Les groupes SCZ et HC sont similaires en termes de caractéristiques démographiques (âge, sexe et niveau d’éducation). Une différence de composition lipidique des membranes de globules rouges est observée chez les patients SCZ (baisse des SM: 27.38 vs 30.59% et hausse des PS: 8.73 vs 6.64%, p=0.001). Le diagnostic de la schizophrénie est fortement associé au taux de SM qui montre une distribution bimodale. Les analyses révèlent une valeur de 28.58%, en dessous de laquelle le taux de SM est anormal (seuls 22.5% des individus HC ont un taux de SM anormal contre 55.4% des individus SCZ, différence significative p=0.0015). La population étudiée peut ainsi être divisée en 4 sous-populations: SCZ c/SM-, SCZ c/SM+, HC c/SM- et HC c/SM+.

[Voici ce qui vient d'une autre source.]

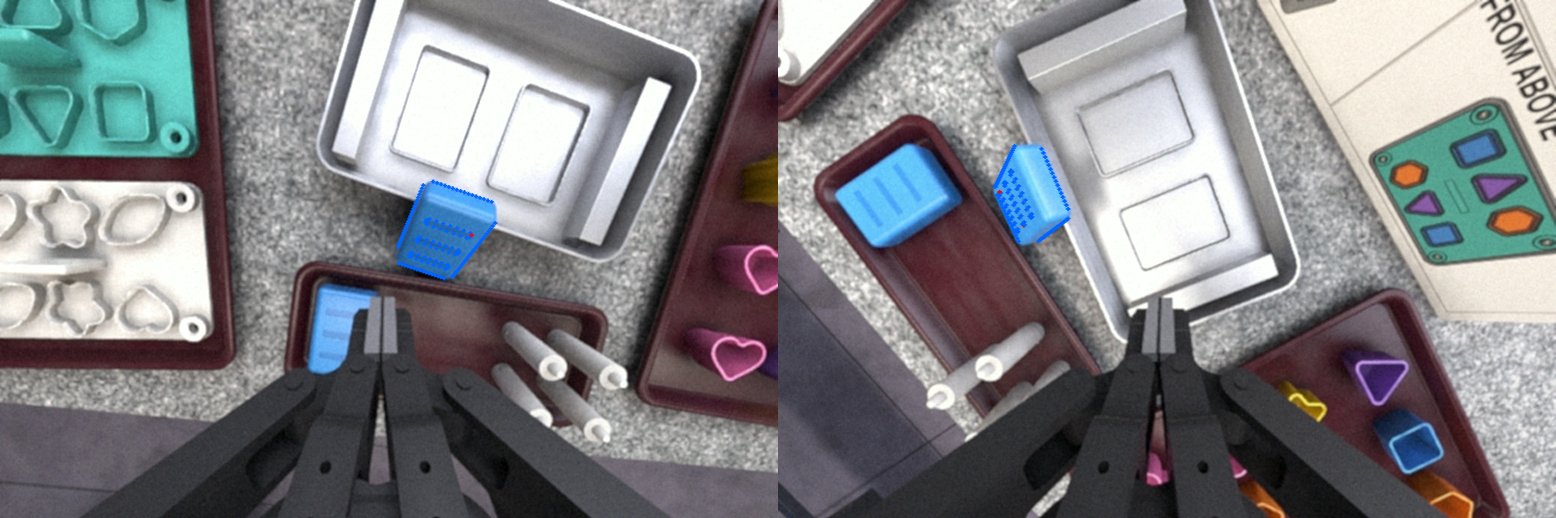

Cette sous-catégorisation basée sur une différence de phospholipide s’accompagne logiquement de changements compensatoires dans les taux des autres lipides membranaires. Ainsi, les individus SCZ c/SM- et c/SM+ montrent des différences significatives dans les taux de tous les phospholipides analysés (diminution des PC et PE plasmalogènes et augmentation des PE et PS, p<0.0001), ce qui est moins le cas pour les 2 sous-populations du groupe HC. Parmi les PE, la distribution DPE/LPE est également affectée au sein du groupe SCZ, en faveur des DPE chez les patients c/SM-, sans distinction de localisation membranaire (faces interne et externe). Ceci n’est pas observé au sein du groupe HC. Il est à noter que les deux sous-populations SCZ ne diffèrent pas en terme d’âge, sexe, niveau d’éducation, âge au début de la maladie, type/durée de la maladie et quantité des médications antipsychotiques reçues. La modification compensatoire de la composition en phospholipides chez les individus c/SM- est différente entre les patients SCZ et les individus HC (PE plus bas et PS plus élevé chez les SCZ). Les trois tests cognitifs réalisés révèlent des moins bonnes performances pour les patients SCZ. Cette observation générale est principalement le fait des résultats des individus c/SM-, spécifiquement dans le groupe SCZ. En effet, aucune différence de performance cognitive n’est associée au phénotype c/SM- dans le groupe contrôle HC. Les scores obtenus par les patients SCZ c/SM- sont moins bons que chez les contrôles HC c/SM-, tandis que les patients et contrôles c/SM+ atteignent des scores similaires dans la majorité des variables. Parmi les patients SCZ, la sévérité des symptômes évaluée par l’échelle PANSS est plus élevée chez les individus c/SM- (différences significatives pour les symptômes positifs et la psychopathologie générale, p=0.014 et 0.008 respectivement, ainsi que pour les sous-échelles relatives à la désorganisation et à l’excitation, p=0.041 et 0.038 respectivement). Les patients classés “sévères” (score > 45) sont deux fois plus nombreux dans le sous-groupe c/SM-.

Conclusions

La composition lipidique des membranes de globules rouges diffère entre des patients SCZ stabilisés sous traitement et des individus sains appariés. Des clusters lipidiques qui s’agrègent avec un contenu faible en sphingomyéline (c/SM-) ou normal (c/SM+) permettent l’identification de deux sous-populations de patients SCZ distinctives notamment par leurs ratio phospholipidiques membranaires. Au niveau clinique, cela se traduit par des patients c/SM- présentant une psychopathologie significativement plus sévère et des performances cognitives détériorées. Ces résultats, en lien avec la littérature existante, suggèrent une association avec un dysfonctionnement de la transmission neuronale dopaminergique chez les patients c/SM-, qu’il conviendrait d’étudier plus précisément. Si ces résultats venaient à être confirmés, une supplémentation thérapeutique en AGPI pour réajuster le contenu lipidique membranaire chez les patients SCZ pourrait être envisagée.